Solving the ‘less is more’ conundrum
Published in Mar-Apr 2019
There is a perception among brands and shoppers that more choice leads to higher chances of the brand taking off. Yet, is this true or a myth? Imagine entering a store and being confronted with a shelf displaying 50 different kinds of bread? Sounds great? Or just overwhelming and confusing, when all you are looking for is your regular loaf?
Let us look at the Jam Test conducted by the Universities of Columbia and Stanford in 2000. In the study, shoppers were exposed to two tables; one with six different jam flavours, the other with 24 different flavours. The initial results were in line with the conventional perception; 60% of the shoppers stopped at the table displaying the greater variety compared to 40% who stopped at the other table with less variety. However, the purchasing patterns told an entirely different story because 30% of the people who stopped at the table displaying six flavours bought a product compared to merely three percent of the people who stopped at the table displaying 24 flavours.
In this day and age, shoppers spend merely 20 to 25 seconds per shelf, giving manufacturers limited time to convert this visibility into sales. This ‘choice overload’ not only extends the decision-making process before converting it into purchase outcome, it can also be overwhelming and discourage shoppers from buying a product.
This raises an important question. Can marketers afford to put infinite choices in today’s retail space? In Pakistan, the average general store has a shelf area of 216 square feet with a capacity to stock close to 30 categories, leaving only 7.2 square feet of space per category. A one-litre UHT carton measures 0.8 square feet, which means that a maximum of nine one-litre packs can be stocked in this space. When the manufacturers’ sales rep pays his weekly visit to the store, he can either stock a range of all four SKUs (250ml, 500ml, 1lt and 1.5lt) and risk being out of stock in the highest selling SKUs, or he can just stock one to two SKUs. This sums up one of the main dilemmas for brands.
In Pakistan, the average general store has a shelf area of 216 square feet with a capacity to stock close to 30 categories, leaving only 7.2 square feet of space per category. A one-litre UHT carton measures 0.8 square feet, which means that a maximum of nine one-litre packs can be stocked in this space.
If we apply these insights to the handful of modern stores in Pakistan where every inch of shelf space is available to brands at a cost, we see a number of challenging decision-making dynamics because in this scenario, the need for ROI is even higher. There are two ways to go about this. A brand can either stock multiple SKUs on one shelf or opt for less-cluttered and more appealing shelf space. Consider a consumer visiting a modern trade store for her start-of-the-month bulk purchases. She comes to where the cooking oil is stocked. On one shelf, she is faced with 14 different SKUs and on the other, she sees a visually-appealing assortment of only one-and-five-litre SKUs. In this scenario, despite the variety the first shelf offers, the SKU on the other shelf has a better chance of being picked up seven out of 10 times – and it is this seven to 10 probability that presents the optimal ROI and the highest chances of attracting consumers (ignoring pre-determined consumer preferences).
According to a Nielsen and McKinsey and Company’s analysis conducted in Latin America in 2015, the top two trade challenges for manufacturers are reducing stock-outs and ensuring implementation of the planogram (a diagram that shows how and where specific retail products should be placed on retail shelves or displays in order to increase customer purchases). In traditional trade markets, brands face both limited shelf space as well as a small retailer spending kitty, yet despite this, companies continue to offer a large assortment of choice to consumers. According to Nielsen’s Retail Audit Report, almost half of the SKUs contribute to the bottom two percent of category sales. So, imagine redirecting your focus to the top-selling SKUs and reducing the chances of running out of stock.

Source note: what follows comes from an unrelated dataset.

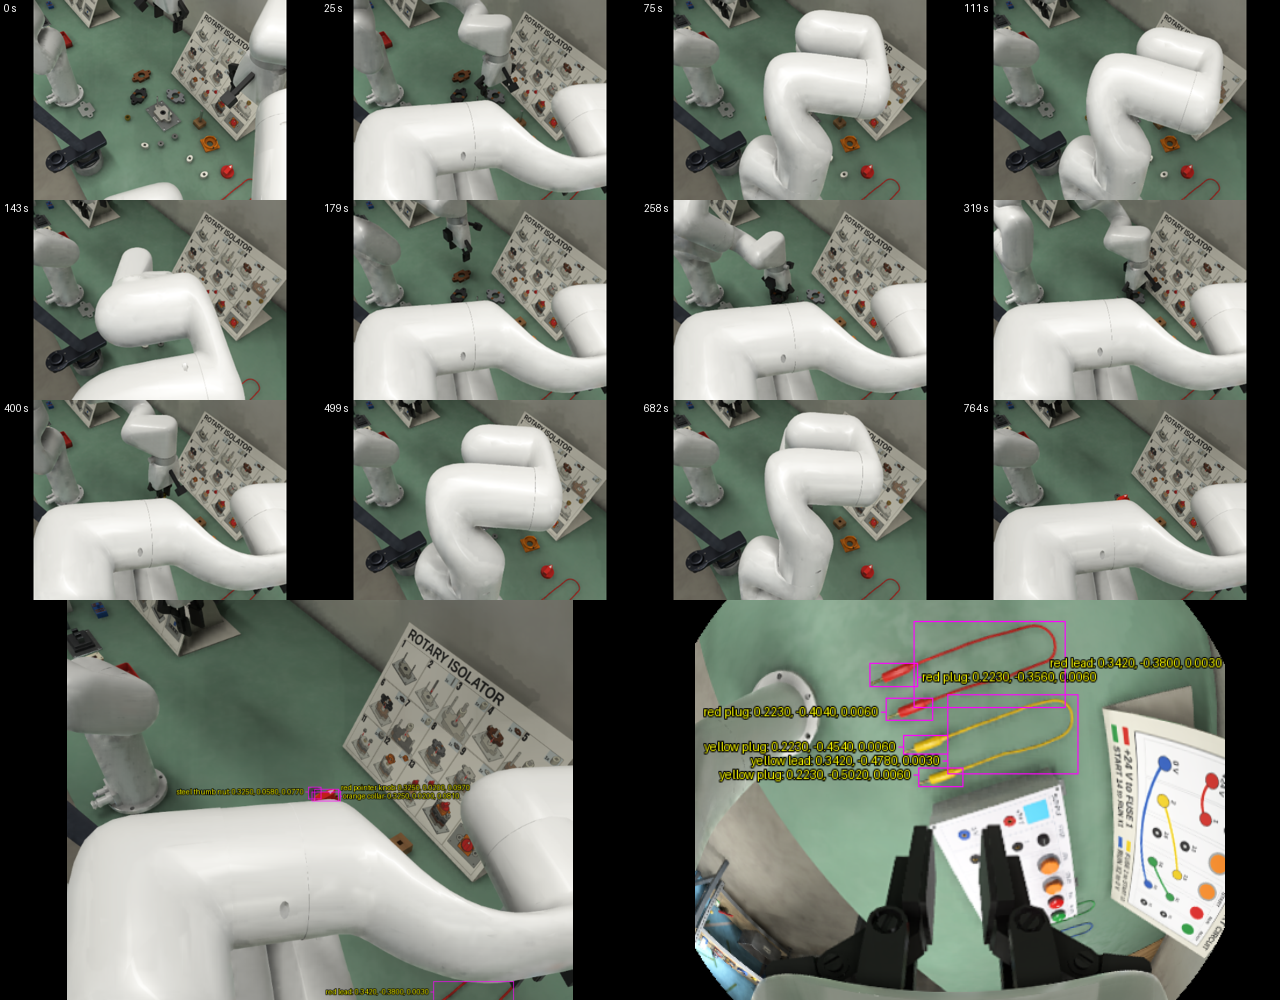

In another study conducted by Nielsen, a brand was faced with the same question of how to satisfy consumer choice while reducing the chances of running out of stock on key selling SKUs. The study recommended delisting 74% of the item list and pushing the rest of the items in all stores. The results were phenomenal, showing a 14% value jump at the brand level at hypermarkets.
We can also look at multi-country data to see if there is any correlation between the number of SKUs and market share and quite frankly, there is none. So more is not always the merrier; in fact, in the assortment world it could be a question of “the best things coming in small packages.”
Asif Wazir Ali is Country Lead –Sales & Marketing Effectiveness, Nielsen Pakistan.